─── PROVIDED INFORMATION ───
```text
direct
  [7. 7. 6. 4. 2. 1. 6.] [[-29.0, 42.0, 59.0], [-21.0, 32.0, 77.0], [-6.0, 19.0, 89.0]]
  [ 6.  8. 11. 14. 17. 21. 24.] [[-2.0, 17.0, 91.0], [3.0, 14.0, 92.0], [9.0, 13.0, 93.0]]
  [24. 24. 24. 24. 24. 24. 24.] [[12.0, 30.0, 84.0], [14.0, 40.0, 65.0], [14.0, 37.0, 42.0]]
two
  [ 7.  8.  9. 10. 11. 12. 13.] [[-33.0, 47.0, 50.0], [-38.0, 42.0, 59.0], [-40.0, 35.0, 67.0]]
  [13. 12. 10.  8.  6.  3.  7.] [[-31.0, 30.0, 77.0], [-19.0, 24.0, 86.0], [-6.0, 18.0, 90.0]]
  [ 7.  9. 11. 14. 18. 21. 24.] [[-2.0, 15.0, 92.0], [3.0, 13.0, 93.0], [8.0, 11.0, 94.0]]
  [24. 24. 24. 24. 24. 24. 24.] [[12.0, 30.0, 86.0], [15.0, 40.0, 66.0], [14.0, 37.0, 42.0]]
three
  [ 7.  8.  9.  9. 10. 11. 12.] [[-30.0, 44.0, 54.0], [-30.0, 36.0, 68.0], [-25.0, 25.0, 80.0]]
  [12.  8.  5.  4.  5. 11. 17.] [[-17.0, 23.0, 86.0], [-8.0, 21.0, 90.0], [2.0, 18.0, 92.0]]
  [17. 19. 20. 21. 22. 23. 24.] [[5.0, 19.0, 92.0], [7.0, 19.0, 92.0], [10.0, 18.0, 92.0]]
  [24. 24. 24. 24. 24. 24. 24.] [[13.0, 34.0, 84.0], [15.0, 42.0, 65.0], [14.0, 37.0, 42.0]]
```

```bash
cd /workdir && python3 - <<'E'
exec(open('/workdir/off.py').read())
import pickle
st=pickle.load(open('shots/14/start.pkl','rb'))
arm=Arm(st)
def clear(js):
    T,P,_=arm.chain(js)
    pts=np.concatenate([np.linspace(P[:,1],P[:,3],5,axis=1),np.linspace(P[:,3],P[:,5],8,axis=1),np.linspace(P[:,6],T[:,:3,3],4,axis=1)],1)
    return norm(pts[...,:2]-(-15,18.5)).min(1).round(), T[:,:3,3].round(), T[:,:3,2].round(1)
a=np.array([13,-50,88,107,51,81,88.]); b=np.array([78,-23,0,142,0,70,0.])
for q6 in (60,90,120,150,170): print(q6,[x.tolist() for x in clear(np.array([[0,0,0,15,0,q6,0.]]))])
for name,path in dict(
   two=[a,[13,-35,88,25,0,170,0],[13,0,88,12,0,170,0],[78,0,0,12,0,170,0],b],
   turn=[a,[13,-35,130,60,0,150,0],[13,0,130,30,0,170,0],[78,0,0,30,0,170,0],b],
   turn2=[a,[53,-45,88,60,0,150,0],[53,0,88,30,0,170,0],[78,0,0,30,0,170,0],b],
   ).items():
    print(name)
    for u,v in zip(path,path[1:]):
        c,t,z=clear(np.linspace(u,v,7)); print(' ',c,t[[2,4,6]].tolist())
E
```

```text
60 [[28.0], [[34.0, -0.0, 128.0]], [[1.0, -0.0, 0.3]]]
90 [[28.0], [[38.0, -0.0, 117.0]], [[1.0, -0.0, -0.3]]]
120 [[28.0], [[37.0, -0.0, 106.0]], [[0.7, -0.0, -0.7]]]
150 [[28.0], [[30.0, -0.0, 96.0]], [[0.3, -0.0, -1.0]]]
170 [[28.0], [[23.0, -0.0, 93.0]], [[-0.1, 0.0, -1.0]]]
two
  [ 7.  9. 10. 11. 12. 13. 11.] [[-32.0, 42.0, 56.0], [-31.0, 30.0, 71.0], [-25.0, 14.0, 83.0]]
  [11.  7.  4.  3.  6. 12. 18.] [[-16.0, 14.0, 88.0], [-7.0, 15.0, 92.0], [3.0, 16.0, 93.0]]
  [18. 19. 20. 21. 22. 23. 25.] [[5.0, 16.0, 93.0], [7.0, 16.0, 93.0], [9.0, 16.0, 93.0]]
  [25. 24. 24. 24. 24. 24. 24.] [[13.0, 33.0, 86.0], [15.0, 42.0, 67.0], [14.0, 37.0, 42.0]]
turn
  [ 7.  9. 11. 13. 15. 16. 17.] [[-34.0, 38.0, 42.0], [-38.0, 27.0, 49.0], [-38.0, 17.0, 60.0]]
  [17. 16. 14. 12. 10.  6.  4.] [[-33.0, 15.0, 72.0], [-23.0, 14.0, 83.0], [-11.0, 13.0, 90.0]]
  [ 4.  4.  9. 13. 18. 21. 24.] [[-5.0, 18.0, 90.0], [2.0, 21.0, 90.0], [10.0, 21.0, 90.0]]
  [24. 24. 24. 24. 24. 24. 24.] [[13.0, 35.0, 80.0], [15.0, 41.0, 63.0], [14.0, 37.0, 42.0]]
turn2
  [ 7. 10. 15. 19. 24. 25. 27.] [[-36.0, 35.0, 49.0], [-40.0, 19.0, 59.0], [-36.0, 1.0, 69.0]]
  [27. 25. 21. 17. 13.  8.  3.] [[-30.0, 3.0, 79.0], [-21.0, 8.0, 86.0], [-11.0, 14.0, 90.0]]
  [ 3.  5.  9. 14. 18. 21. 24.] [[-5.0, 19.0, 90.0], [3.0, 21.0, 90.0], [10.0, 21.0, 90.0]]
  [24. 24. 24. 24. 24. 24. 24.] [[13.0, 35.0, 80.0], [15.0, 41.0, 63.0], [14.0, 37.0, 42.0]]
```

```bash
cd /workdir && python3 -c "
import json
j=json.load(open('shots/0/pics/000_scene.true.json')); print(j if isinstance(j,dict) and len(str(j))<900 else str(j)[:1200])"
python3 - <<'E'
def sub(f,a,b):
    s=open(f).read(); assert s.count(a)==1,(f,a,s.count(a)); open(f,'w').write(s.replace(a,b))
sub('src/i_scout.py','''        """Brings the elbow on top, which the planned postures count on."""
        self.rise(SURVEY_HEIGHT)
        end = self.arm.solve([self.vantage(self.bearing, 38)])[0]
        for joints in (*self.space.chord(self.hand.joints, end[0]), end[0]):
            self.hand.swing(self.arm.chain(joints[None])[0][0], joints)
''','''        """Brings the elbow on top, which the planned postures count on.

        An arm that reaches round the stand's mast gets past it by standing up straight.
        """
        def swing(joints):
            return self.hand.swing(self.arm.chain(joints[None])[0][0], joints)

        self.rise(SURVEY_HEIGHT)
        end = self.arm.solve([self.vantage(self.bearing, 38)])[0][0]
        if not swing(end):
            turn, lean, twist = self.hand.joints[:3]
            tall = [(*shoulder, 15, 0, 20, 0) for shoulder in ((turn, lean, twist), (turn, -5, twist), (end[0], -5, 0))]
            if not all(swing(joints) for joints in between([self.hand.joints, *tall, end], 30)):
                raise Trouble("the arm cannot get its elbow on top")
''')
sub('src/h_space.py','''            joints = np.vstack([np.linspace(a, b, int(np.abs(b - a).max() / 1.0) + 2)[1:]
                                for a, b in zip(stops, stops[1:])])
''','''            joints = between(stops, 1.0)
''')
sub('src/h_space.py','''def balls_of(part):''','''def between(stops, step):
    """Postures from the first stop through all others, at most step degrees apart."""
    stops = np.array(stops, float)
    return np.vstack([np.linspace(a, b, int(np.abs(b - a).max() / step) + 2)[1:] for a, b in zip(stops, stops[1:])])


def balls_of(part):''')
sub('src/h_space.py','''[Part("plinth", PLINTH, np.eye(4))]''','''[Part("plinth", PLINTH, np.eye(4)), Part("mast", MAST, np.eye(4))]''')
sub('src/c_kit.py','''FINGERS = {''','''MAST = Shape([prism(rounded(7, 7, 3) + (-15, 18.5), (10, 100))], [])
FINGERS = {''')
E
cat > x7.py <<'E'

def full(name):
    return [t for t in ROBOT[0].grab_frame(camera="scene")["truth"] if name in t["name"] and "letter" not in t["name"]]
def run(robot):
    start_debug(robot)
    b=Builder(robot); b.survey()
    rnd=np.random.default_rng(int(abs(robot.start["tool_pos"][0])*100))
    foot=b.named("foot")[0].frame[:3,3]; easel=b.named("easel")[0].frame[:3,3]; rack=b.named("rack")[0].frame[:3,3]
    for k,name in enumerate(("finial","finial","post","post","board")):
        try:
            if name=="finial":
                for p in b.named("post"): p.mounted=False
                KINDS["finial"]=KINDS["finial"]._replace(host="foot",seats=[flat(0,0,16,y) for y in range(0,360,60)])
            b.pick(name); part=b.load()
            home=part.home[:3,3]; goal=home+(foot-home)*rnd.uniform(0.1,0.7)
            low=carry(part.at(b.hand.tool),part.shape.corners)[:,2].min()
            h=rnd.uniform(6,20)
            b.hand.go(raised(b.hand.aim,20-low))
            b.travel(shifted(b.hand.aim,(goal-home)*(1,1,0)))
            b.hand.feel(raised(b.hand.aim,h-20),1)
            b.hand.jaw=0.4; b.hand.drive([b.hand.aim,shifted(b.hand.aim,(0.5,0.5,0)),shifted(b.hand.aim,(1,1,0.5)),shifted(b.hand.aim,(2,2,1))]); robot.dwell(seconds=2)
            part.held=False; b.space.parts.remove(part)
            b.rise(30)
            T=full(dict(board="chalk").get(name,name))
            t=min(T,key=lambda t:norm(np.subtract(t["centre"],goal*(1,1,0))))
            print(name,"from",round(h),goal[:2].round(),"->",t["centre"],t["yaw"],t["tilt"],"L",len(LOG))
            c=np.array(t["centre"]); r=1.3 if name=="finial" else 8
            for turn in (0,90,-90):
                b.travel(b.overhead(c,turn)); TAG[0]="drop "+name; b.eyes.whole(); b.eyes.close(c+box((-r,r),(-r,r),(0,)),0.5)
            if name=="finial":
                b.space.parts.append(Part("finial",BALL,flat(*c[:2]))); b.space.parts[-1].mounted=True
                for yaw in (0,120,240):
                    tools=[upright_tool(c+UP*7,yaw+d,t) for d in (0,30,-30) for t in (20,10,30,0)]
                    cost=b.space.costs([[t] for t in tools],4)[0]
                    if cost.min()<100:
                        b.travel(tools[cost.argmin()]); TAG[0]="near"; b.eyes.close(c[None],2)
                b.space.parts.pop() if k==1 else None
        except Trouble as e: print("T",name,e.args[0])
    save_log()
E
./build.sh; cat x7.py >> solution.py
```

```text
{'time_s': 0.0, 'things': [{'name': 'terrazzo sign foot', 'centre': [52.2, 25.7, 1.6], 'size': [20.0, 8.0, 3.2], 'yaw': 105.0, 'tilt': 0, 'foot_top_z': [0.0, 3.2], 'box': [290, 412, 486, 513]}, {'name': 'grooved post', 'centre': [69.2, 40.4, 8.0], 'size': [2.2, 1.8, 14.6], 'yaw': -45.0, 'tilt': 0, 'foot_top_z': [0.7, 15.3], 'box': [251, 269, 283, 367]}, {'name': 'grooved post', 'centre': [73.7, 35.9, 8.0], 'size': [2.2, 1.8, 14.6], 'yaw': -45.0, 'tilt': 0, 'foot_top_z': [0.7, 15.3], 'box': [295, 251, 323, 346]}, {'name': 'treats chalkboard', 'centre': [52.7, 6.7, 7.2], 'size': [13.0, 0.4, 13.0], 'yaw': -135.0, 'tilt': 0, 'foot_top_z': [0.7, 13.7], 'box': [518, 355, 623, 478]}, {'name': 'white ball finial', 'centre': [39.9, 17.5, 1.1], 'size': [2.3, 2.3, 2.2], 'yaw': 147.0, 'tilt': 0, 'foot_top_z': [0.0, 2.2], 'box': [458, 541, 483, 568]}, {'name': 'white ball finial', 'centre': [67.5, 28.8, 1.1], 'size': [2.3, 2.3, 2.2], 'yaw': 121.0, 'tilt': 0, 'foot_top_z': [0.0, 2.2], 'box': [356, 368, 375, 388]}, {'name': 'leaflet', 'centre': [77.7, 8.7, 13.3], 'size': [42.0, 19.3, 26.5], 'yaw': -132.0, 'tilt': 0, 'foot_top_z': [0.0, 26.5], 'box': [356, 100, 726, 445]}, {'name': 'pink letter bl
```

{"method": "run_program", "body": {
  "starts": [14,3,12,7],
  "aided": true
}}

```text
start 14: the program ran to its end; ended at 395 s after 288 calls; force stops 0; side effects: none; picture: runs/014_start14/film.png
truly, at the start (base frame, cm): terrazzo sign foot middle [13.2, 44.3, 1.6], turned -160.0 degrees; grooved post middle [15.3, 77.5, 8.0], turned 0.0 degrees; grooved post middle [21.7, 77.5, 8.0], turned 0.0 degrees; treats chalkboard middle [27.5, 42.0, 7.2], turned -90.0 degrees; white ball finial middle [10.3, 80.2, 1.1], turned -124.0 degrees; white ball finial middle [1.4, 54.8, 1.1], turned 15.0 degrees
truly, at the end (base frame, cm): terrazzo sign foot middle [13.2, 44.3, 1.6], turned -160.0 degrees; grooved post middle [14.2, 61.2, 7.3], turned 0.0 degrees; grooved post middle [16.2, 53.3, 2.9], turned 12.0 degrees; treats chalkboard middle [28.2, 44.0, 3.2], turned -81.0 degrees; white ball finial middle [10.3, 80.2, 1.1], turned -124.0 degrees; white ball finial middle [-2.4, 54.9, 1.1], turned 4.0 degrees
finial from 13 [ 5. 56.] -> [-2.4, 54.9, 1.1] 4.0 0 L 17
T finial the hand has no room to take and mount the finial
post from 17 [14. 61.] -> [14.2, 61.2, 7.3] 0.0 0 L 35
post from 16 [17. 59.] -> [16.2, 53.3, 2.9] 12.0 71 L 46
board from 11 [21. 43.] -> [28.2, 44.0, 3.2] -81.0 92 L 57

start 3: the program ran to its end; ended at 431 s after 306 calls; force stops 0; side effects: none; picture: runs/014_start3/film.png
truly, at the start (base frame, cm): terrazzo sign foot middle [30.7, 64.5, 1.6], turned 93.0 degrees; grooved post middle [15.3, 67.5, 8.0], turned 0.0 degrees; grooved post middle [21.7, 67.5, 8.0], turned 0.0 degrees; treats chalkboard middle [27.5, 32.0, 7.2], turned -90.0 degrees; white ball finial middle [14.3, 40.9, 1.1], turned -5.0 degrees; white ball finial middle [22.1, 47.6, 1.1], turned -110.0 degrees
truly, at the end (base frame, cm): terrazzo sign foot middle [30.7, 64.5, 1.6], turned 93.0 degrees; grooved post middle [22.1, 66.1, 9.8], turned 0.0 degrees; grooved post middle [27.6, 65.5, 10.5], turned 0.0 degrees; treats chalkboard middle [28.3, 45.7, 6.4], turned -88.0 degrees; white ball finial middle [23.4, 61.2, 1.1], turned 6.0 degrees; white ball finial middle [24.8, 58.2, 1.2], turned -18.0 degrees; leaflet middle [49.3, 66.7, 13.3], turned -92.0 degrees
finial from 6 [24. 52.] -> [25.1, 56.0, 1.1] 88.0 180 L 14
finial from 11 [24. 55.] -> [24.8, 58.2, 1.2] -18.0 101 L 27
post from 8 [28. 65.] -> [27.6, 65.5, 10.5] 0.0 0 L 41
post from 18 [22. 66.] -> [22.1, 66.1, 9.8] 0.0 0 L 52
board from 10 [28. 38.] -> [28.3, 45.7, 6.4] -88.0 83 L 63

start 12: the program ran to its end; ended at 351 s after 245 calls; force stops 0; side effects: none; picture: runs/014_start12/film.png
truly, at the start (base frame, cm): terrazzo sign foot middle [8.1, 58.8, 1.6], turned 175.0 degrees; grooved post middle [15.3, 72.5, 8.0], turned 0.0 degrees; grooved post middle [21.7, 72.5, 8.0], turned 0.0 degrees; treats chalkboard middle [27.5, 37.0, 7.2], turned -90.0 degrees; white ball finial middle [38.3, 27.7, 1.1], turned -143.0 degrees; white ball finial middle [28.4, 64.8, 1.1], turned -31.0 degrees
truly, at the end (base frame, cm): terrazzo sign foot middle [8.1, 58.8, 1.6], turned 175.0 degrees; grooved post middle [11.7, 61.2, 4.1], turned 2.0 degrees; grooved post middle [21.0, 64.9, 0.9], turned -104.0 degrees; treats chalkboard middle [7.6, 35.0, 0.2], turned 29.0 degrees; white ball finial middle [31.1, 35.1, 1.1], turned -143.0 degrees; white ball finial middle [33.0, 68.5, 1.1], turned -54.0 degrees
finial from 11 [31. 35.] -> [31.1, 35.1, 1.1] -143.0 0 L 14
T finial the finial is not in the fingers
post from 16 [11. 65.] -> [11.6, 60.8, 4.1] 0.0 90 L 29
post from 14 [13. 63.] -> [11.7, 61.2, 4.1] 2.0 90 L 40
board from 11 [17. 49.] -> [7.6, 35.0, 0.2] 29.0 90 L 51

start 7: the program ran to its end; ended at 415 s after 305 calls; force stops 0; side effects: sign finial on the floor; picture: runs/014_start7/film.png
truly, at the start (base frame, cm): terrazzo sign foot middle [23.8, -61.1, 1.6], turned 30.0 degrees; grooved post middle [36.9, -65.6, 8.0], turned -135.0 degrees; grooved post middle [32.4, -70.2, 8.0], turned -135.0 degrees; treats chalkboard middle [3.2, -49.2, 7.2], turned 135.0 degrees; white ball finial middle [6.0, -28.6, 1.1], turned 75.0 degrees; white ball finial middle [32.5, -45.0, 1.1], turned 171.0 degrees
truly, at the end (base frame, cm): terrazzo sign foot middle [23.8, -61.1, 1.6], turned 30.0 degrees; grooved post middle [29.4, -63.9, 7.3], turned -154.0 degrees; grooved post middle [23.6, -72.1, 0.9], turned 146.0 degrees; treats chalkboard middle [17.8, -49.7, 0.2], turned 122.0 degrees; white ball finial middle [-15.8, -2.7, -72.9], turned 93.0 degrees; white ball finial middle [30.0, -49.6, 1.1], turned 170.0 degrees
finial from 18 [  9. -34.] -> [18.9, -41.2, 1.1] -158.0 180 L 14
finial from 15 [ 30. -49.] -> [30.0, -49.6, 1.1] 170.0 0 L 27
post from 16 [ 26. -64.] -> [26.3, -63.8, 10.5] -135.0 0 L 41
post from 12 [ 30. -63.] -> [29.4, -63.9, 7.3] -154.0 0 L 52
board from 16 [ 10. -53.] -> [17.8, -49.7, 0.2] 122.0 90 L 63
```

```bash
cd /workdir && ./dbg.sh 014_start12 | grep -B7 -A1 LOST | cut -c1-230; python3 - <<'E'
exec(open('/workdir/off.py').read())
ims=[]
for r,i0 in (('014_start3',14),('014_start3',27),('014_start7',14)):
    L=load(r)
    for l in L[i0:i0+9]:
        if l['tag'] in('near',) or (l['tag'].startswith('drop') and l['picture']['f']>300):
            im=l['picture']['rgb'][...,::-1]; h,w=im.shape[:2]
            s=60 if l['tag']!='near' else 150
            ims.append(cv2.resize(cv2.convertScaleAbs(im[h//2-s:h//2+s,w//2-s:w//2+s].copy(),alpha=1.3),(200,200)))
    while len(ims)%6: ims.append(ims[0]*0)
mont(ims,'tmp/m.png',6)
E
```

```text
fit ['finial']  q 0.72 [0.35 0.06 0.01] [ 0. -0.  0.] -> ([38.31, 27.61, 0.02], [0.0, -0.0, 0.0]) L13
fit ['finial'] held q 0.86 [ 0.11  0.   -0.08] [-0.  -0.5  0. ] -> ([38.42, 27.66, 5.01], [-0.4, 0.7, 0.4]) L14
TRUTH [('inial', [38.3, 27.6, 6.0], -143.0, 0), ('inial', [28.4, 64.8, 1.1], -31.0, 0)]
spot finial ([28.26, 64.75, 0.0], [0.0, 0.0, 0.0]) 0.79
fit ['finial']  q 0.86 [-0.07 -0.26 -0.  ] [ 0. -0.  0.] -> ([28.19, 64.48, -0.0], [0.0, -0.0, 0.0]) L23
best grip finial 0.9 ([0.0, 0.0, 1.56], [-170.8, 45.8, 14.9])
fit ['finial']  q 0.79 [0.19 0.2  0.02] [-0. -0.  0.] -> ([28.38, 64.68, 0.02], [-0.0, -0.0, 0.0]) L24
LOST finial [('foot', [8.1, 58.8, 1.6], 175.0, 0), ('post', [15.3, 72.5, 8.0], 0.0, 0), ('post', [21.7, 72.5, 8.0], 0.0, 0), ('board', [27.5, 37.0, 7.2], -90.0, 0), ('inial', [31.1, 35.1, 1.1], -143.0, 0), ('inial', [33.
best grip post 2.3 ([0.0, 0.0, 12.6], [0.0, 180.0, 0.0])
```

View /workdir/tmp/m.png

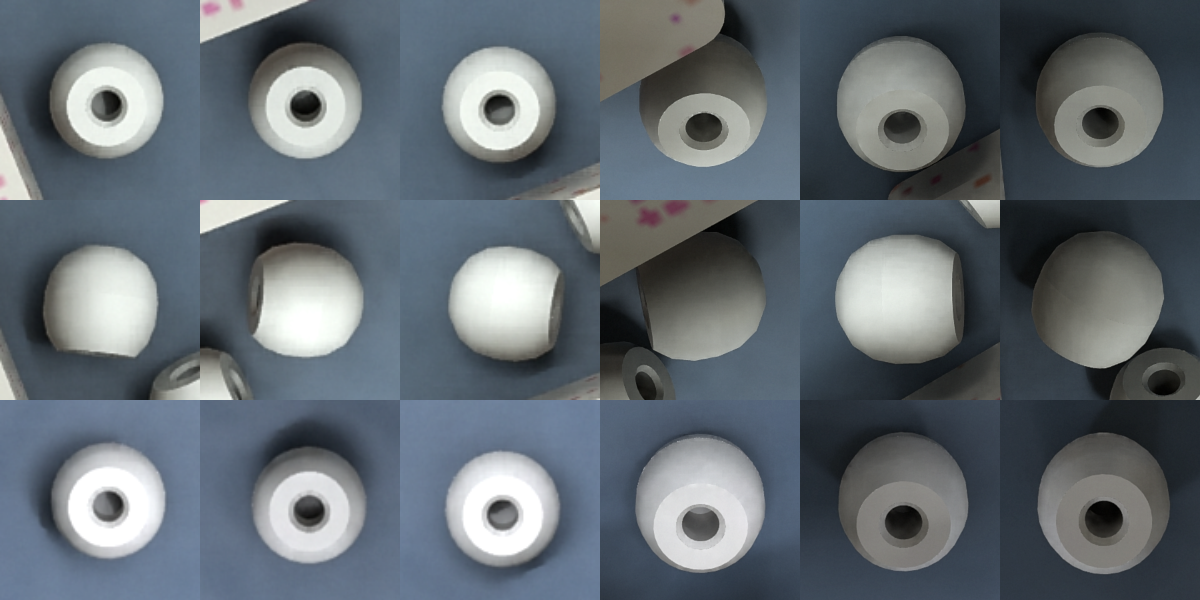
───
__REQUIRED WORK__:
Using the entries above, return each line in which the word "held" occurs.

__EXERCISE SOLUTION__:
            part.held=False; b.space.parts.remove(part)
fit ['finial'] held q 0.86 [ 0.11  0.   -0.08] [-0.  -0.5  0. ] -> ([38.42, 27.66, 5.01], [-0.4, 0.7, 0.4]) L14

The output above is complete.